Dateline…..somewhere in the Florida Keys. Your Intrepid Cancer Cure Rider braved the Florida Everglades today. Upon stopping for Jet-A, the very nice lady informed me that I was entering Alligator, Crocodile, and Panther (yes my dear friends, you heard right…Panther) country. I was advised to drive very, very carefully because should I hit any of them, they would be the winner.
And so Yours Truly headed out. I did play it extra careful and at one point passed a sign that said “Crocodile Crossing”. ARE YOU KIDDING ME???!!! I started to stop and take a pic, and then it sunk in just what the sign said. You’ll just have to take my word for it that it really was a yellow Crocodile Crossing sign. There were also many Panther crossing signs too. Weird. “We ain’t in Kansas no more Toto”.
At one point I passed a sign that said wildlife sensing area. There were poles with sensors mounted all along ground level, and yellow signs with flashing lights. I’m guessing that when a critter passes through a sensor the lights get activated and you’re fore-warned to slow down or pay the consequences.
I knew I was nearing civilization once again when I encountered some road construction. I happened to be the first one in line at a stoppage and spent a few minutes talking to the flagman. Yours Truly is inquisitive. So I asked the young man if he ever worried about some alligator or something coming out of the ‘Glades (A little local lingo for Y’all) and hurting him. He laughed and said only once has he had a problem.
He was flagging near an Indian Outpost one day. They were having a barbeque and brought a plate out to him. He set it near his ice chest until he could take a break. Fortunately, his ice chest was across the road from him. He said a crocodile came right up, took his plate, and dragged it back into the swamp! Holy Crap!!! And he was laughing!

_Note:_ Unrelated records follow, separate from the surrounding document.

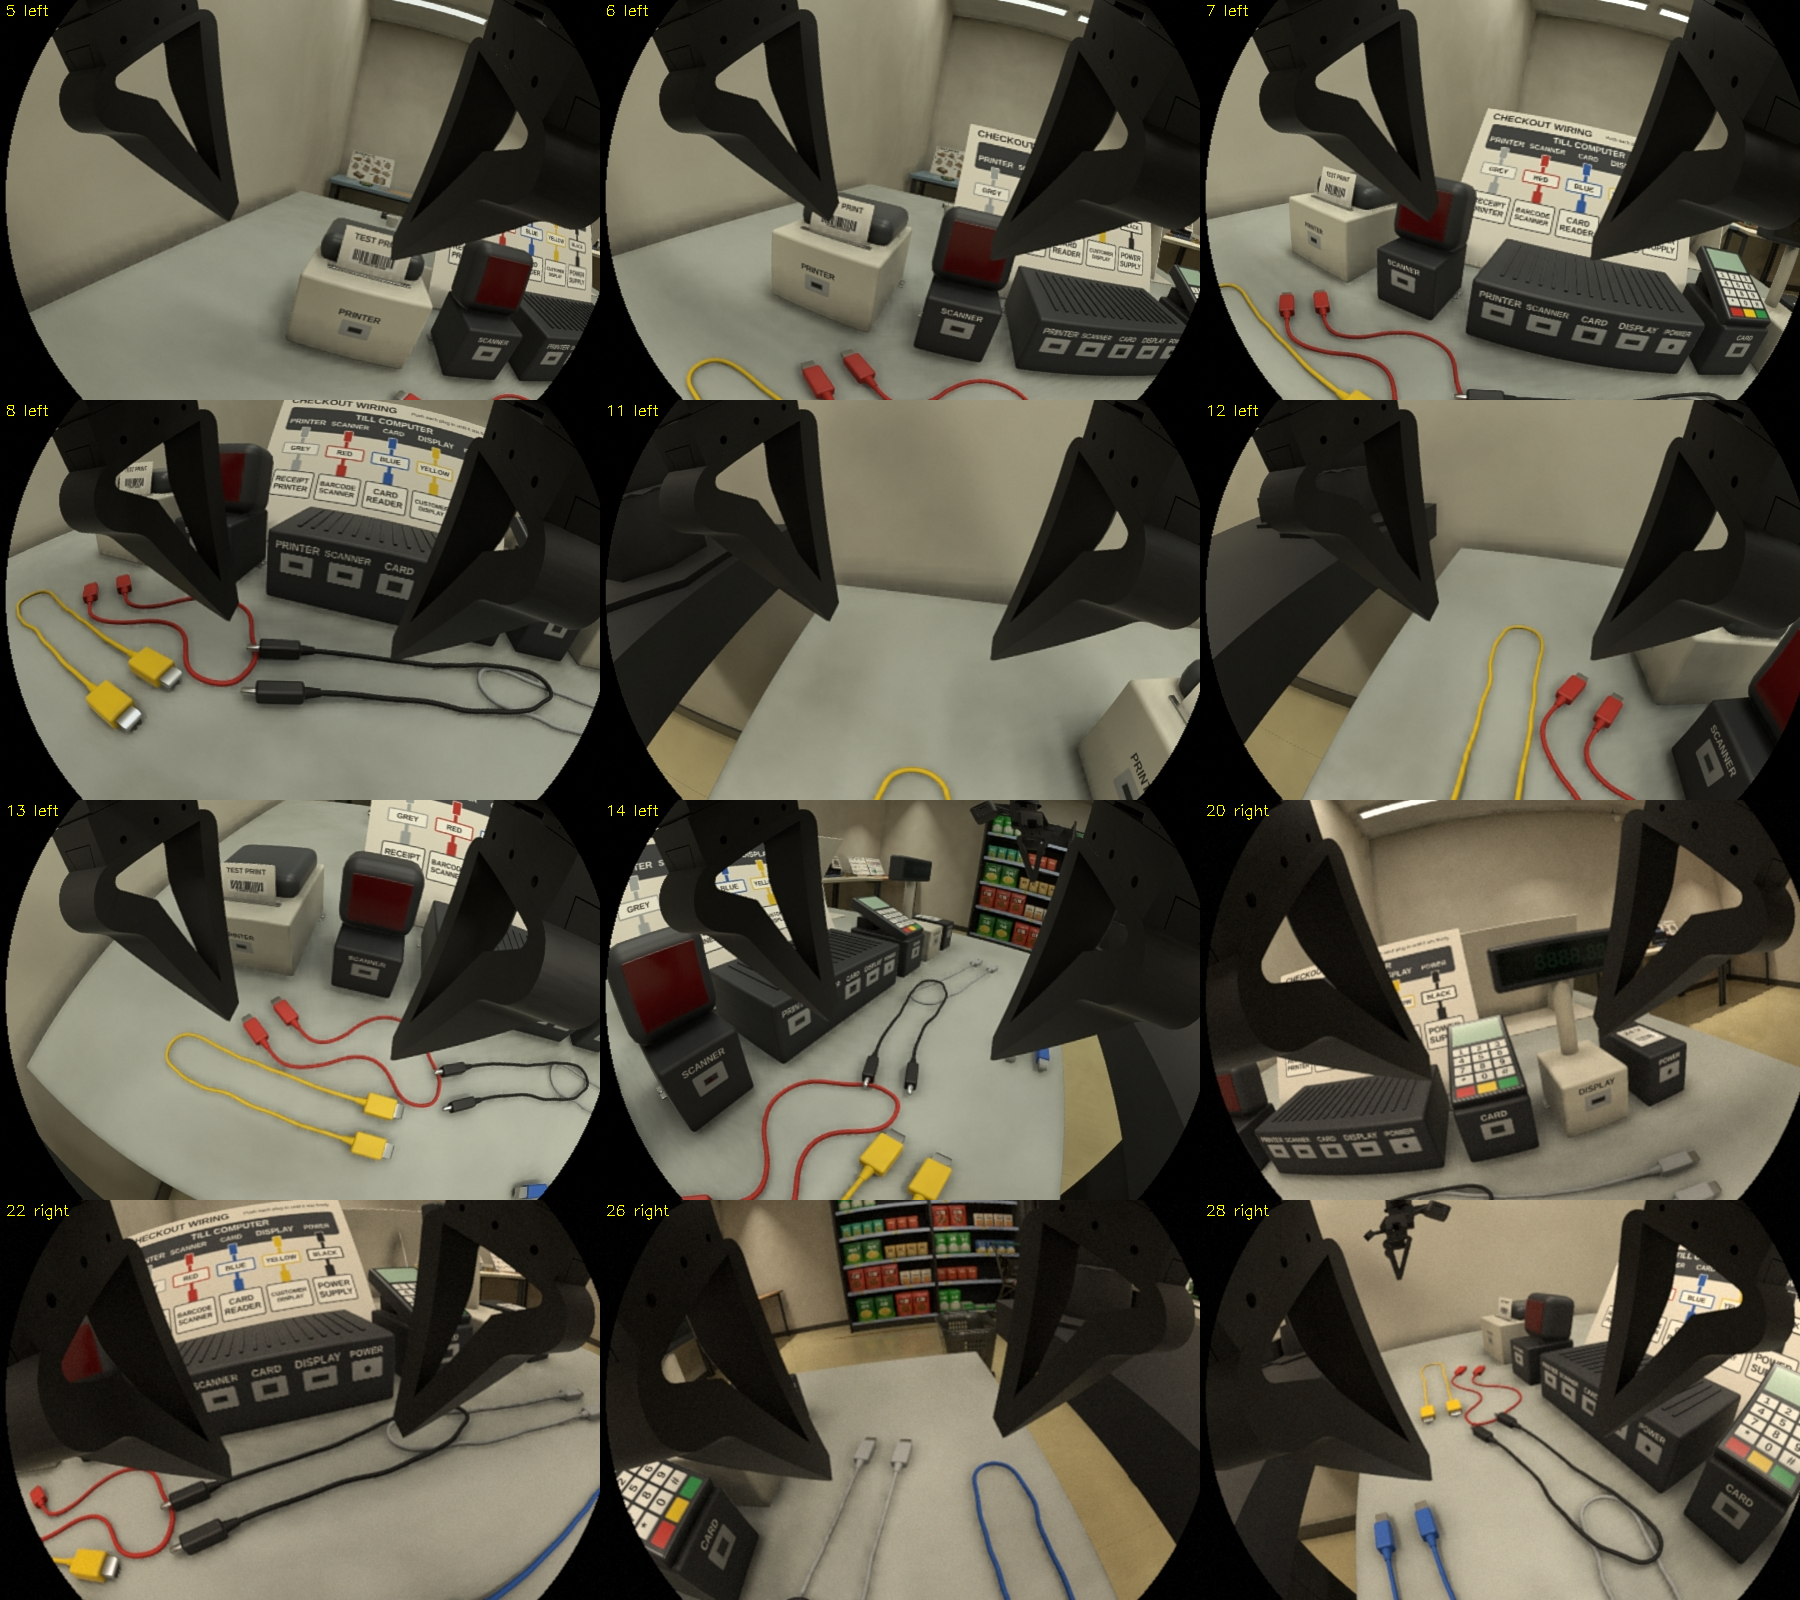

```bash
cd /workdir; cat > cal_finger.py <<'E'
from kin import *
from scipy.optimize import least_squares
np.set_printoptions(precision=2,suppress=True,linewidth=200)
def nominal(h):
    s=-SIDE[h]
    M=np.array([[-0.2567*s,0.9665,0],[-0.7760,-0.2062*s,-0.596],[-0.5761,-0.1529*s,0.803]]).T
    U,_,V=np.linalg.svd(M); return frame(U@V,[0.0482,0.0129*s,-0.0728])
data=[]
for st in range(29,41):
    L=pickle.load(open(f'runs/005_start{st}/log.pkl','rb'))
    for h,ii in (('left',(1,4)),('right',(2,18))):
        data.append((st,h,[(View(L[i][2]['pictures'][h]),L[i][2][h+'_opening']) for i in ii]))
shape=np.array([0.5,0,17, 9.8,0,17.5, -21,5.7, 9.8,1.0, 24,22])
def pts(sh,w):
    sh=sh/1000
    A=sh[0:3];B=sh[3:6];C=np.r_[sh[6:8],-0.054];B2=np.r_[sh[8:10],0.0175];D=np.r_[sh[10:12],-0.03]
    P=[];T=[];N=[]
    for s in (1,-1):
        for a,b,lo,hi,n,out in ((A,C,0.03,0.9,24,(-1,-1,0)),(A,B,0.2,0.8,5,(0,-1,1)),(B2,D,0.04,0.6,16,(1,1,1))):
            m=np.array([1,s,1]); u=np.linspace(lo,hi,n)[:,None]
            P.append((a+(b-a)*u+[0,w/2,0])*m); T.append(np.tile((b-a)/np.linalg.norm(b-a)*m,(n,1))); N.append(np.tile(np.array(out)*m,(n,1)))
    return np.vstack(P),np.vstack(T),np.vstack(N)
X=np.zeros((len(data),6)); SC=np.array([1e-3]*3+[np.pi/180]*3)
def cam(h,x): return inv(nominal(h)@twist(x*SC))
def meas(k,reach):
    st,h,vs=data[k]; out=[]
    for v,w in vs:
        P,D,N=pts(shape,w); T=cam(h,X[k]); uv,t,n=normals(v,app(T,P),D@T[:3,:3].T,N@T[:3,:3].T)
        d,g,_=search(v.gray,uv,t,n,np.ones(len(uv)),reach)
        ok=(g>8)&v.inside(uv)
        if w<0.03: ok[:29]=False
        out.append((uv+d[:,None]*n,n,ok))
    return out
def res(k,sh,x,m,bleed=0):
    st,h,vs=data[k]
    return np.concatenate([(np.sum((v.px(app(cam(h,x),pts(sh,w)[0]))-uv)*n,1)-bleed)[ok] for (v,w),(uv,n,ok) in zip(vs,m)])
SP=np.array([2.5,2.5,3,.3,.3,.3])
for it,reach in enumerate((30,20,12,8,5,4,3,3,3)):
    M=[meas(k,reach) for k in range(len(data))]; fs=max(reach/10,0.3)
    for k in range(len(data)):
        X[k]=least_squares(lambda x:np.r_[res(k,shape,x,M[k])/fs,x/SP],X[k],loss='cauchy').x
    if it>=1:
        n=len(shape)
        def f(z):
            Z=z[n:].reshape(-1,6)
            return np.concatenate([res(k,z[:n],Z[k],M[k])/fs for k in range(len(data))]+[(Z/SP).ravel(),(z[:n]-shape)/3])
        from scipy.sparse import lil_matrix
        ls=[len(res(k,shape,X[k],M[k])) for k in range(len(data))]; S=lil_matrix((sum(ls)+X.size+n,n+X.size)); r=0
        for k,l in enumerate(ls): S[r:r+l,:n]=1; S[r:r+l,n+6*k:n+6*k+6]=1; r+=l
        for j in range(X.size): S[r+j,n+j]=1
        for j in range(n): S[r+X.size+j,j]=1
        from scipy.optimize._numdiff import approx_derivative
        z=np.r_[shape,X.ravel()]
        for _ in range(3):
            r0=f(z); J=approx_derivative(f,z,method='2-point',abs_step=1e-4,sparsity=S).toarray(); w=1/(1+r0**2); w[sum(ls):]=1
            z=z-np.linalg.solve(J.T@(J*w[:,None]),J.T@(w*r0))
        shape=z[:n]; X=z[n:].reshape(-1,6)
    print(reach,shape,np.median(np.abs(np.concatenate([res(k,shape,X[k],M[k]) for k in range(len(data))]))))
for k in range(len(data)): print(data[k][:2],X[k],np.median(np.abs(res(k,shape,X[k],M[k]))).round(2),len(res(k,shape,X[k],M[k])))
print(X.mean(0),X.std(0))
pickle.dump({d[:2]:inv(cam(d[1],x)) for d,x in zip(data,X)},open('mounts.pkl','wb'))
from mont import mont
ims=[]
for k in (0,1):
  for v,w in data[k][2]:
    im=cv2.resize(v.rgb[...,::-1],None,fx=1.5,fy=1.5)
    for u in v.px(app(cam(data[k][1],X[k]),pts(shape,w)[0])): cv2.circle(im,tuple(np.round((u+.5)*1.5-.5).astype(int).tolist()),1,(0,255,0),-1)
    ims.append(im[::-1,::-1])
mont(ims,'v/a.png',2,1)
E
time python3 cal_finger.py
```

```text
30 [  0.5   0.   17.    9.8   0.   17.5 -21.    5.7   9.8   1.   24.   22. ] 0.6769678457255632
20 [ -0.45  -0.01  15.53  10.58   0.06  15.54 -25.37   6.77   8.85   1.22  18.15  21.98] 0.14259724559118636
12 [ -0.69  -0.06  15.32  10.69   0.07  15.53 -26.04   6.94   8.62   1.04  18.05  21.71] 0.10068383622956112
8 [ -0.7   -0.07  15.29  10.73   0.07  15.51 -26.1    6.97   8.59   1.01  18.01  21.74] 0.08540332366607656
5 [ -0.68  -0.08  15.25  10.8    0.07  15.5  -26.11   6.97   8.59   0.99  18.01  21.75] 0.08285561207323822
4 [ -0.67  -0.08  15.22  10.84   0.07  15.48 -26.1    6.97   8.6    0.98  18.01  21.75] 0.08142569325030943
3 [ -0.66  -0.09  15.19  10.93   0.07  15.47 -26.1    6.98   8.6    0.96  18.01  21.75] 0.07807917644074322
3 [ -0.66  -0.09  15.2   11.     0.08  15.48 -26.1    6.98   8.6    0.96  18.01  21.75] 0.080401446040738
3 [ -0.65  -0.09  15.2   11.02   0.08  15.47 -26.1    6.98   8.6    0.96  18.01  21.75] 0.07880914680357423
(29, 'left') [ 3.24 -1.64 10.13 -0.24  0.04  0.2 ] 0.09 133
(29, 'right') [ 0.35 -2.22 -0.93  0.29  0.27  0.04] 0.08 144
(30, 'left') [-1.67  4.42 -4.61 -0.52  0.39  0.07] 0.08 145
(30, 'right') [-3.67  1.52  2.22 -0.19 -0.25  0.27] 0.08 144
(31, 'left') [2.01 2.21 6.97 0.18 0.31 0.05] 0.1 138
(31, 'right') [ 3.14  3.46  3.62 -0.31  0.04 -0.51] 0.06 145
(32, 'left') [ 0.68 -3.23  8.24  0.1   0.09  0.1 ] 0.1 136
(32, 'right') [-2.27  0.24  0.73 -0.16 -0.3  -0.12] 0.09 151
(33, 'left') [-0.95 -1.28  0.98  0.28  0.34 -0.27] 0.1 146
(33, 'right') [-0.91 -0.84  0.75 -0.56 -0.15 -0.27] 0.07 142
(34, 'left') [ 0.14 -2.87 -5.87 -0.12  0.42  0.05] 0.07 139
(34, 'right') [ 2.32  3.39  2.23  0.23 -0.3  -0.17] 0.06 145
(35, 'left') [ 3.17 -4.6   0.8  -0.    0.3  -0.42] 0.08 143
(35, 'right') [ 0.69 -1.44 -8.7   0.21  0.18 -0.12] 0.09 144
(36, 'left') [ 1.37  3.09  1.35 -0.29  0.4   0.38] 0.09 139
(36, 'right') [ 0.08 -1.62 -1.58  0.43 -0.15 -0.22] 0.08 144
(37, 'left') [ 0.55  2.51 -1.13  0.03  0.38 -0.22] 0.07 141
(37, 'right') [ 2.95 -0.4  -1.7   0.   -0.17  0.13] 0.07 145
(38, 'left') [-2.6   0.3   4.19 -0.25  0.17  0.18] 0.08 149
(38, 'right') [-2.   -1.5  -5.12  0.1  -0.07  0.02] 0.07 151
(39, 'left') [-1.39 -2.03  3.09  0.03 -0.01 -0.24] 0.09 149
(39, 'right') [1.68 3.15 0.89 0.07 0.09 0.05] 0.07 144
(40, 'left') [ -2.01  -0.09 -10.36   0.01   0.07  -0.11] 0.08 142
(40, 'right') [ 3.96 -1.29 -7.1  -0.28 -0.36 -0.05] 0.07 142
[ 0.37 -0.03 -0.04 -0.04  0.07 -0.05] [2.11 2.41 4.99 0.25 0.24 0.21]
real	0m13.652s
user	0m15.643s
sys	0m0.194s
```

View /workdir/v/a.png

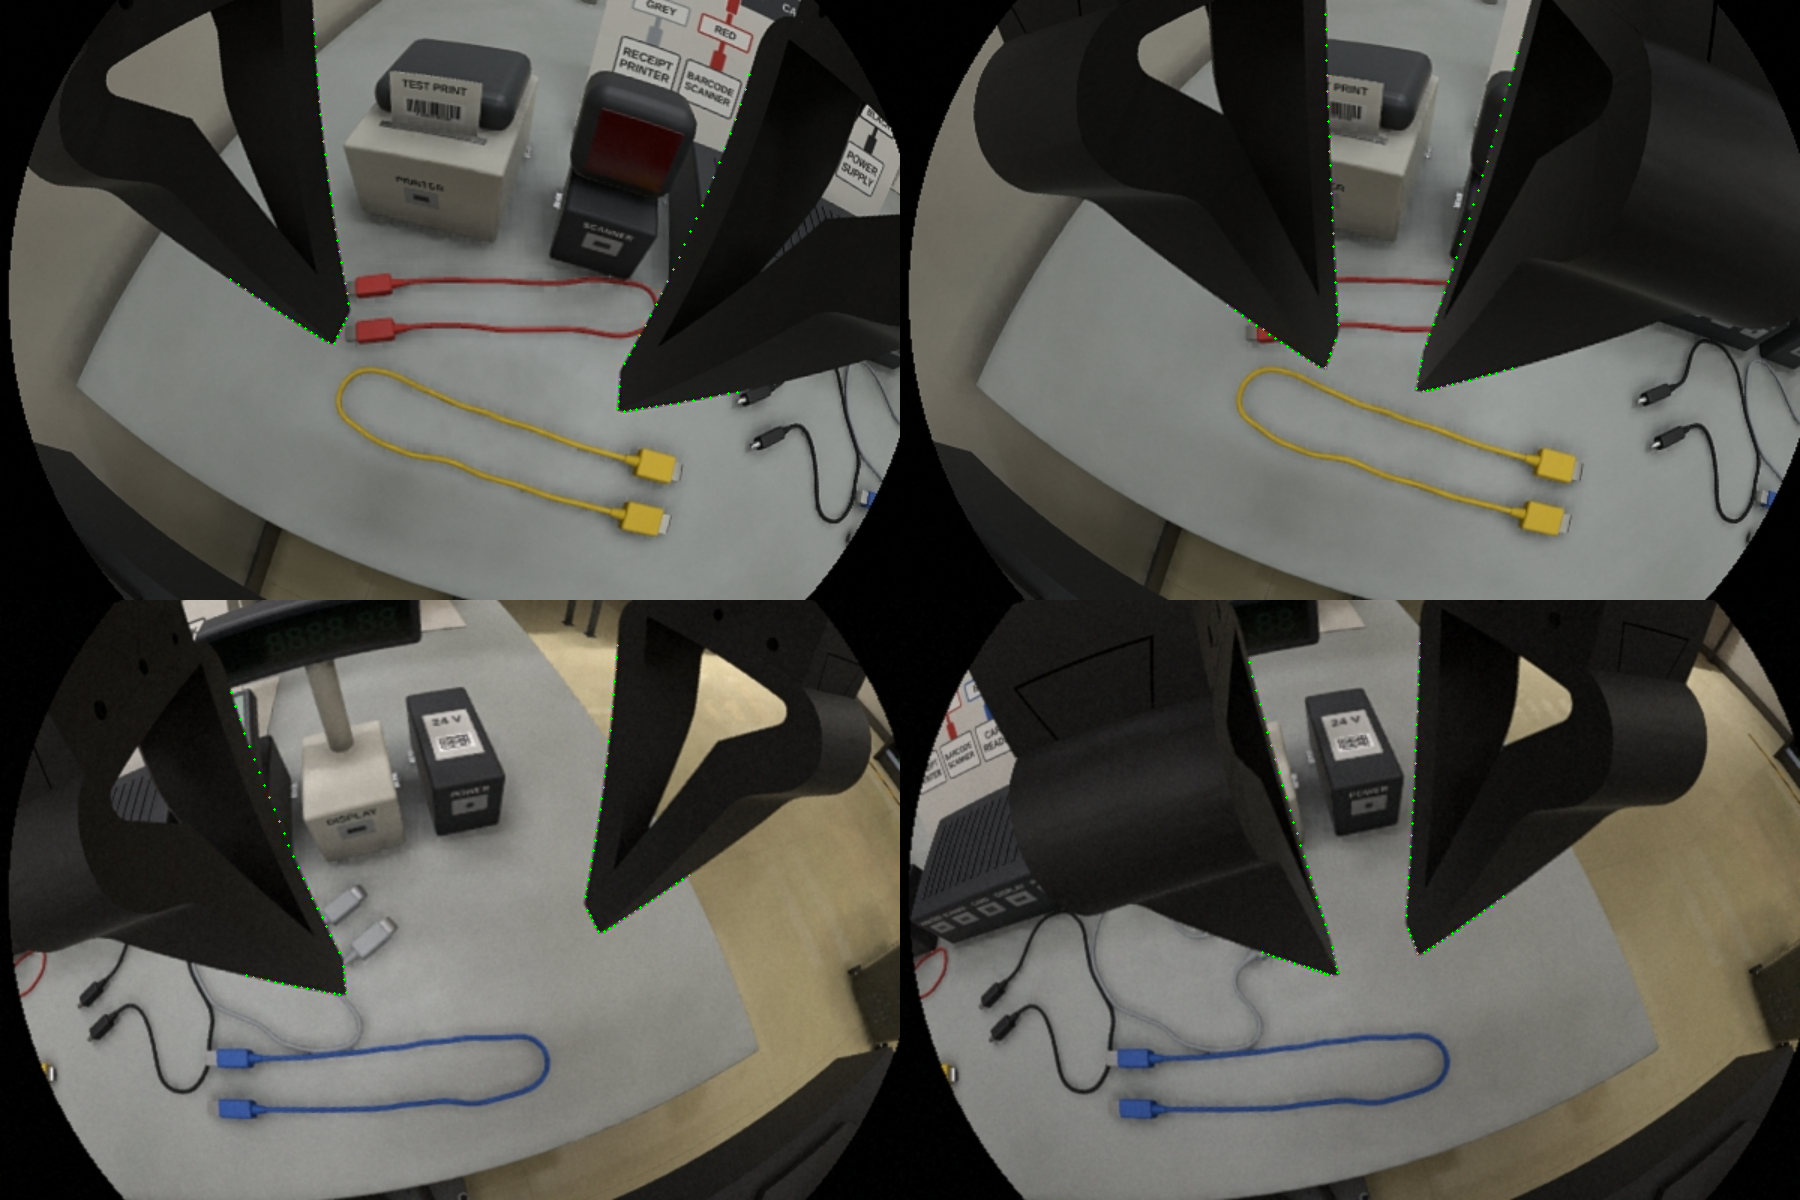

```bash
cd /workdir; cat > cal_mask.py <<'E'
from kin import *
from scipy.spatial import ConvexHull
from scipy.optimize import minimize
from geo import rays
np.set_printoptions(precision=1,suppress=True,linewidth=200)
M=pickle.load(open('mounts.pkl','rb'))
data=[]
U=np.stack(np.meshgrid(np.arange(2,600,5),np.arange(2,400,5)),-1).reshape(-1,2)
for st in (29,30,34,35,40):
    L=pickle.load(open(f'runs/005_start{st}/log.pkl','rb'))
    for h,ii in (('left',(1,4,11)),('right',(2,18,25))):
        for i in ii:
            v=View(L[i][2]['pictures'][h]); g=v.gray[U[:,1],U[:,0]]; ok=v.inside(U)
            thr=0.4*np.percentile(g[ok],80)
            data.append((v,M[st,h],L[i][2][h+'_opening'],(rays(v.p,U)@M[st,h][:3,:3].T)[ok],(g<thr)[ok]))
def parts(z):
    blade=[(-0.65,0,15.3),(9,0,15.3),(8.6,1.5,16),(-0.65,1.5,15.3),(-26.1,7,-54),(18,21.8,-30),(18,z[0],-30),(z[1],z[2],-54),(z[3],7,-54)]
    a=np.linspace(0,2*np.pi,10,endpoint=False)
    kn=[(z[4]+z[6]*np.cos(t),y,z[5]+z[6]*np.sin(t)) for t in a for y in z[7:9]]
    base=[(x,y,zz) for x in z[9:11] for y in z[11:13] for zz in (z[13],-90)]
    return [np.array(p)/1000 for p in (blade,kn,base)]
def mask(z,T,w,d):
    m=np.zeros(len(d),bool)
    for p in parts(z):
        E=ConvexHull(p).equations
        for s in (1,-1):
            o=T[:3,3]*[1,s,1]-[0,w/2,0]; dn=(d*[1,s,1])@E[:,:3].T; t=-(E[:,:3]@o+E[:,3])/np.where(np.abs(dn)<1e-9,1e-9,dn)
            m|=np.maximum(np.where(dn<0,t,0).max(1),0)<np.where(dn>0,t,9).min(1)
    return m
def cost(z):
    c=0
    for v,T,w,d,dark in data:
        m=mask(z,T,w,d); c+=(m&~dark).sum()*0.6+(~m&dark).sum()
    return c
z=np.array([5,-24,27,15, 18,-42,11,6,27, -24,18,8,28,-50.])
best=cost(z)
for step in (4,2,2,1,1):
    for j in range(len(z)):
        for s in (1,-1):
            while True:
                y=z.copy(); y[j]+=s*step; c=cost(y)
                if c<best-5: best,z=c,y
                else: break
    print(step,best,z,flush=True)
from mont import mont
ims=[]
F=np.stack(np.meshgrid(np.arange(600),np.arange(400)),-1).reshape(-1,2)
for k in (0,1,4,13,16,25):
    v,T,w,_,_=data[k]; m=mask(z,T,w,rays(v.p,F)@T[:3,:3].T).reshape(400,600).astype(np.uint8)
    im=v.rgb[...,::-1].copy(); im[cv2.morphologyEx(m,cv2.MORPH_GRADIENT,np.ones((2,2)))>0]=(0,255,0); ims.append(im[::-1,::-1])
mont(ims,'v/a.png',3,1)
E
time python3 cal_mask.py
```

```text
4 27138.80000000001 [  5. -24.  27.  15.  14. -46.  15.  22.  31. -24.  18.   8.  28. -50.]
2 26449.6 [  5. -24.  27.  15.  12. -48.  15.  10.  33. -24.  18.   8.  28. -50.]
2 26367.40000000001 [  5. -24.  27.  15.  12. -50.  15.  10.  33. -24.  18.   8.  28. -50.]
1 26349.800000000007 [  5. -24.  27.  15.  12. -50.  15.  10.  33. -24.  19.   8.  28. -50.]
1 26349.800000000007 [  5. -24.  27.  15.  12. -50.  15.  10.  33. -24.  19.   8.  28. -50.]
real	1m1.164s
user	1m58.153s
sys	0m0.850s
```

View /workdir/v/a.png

Today I had a real uplifting experience. Your Intrepid Cancer Cure Rider had stopped for Jet-A (again) and Mission Control, ever minding of my health, cautions me to drink lots of Gatorade. So I went inside and got some, retreated to the sidewalk with my bike (He gets lonely if I leave him for too long), and sipped my Gatorade. Along happens two gentlemen who admire the ‘Wing. They see the “Klingon” (my blue Cancer Ride cling sign on my motorcycle windshield). They inquire. Follows a conversation about the ride and cancer. Suddenly they extend their hands to shake mine and say “God Bless You”. Indeed…..this has not been the exciting adventure that my fantasy always said it would be. At times it’s been downright difficult. Today, gentlemen, you made my day. Blessings were sorely needed, and they came.